The dean brightened a little. “Does that mean you can find who did this?”
“There’s no guarantee of anything at this stage.” Chase said. But she’d woken up now. The animation of each possibility playing in her periphery, like floaters after staring into a bright bulb.
Millner leaned forward, his round, innocent eyes glowing with wonder. If he was playacting, he was damn good.
“There’s one more thing I can tell about this scene,” Chase said.
“Yes?”
“The PD didn’t bag and tag the place. Everything aside from the body itself has been left in its exact place. The markers only go up to four. Meaning the body and maybe some effects. There’s only one reason for a homicide team to do that—if they were given explicit instruction. The scene was preserved.”
“Incredible,” Millner said. “You’re completely right, Agent Chase.”
“So, what I want to know is, who told them to preserve it?”
The crack of the door yanked Chase out of her focused haze and threw her back into grungy reality. “That’s some impressive deduction,” a non-specific male voice came from the doorway.
The owner of the voice was of medium height, medium build, perhaps a little on the skinny side.
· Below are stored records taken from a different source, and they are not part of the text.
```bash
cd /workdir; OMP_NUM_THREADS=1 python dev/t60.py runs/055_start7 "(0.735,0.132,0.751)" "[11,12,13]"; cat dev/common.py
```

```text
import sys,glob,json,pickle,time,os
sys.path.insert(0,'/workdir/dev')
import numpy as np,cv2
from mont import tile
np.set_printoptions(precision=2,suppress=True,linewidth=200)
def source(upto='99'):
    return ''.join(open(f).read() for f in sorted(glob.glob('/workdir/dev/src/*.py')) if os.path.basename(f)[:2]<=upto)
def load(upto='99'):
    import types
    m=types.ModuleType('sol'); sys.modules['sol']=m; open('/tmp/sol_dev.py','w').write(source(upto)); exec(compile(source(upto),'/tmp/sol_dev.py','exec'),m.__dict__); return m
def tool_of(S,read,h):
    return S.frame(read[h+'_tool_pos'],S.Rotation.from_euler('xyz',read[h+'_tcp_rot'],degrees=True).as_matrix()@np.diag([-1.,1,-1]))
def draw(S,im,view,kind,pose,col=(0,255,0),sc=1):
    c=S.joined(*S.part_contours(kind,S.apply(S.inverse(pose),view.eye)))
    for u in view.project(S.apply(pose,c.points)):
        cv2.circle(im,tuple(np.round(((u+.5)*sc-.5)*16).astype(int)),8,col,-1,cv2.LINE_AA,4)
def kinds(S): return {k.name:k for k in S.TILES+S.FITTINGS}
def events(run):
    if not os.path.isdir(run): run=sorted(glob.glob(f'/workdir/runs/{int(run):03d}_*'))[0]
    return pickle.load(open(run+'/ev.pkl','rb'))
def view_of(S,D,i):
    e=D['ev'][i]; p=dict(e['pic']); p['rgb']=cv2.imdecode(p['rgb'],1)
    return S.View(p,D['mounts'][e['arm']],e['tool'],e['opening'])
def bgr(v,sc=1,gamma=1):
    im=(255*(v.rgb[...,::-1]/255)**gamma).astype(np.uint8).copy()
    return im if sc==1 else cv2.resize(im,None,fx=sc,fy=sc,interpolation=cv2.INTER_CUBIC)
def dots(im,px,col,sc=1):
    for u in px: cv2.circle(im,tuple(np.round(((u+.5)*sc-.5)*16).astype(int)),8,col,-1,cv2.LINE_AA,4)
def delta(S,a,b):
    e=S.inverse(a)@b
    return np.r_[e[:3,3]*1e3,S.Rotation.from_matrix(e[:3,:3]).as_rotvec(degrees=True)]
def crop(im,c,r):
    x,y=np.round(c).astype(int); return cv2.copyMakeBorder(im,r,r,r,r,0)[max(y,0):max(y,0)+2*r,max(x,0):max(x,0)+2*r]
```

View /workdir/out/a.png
He had generic short blonde hair and a somewhat snub nose on a plain, pale but not too pale face, with medium-sized eyes under generic glasses and medium bone structure. Chase guessed that all of his clothes came strictly in M. This man was so average you could lose sight of him if he was standing right in front of you. He was the most nondescript man she’d ever seen: He seemed to barely exist at all.
“You did me a favor by not spoiling the scene,” Chase said to the man. “Now perhaps you can do me another.”
“Of course,” the plain man said, the bare curve of a smile playing on his regular-sized lips.
“You could tell me which agency you work for.”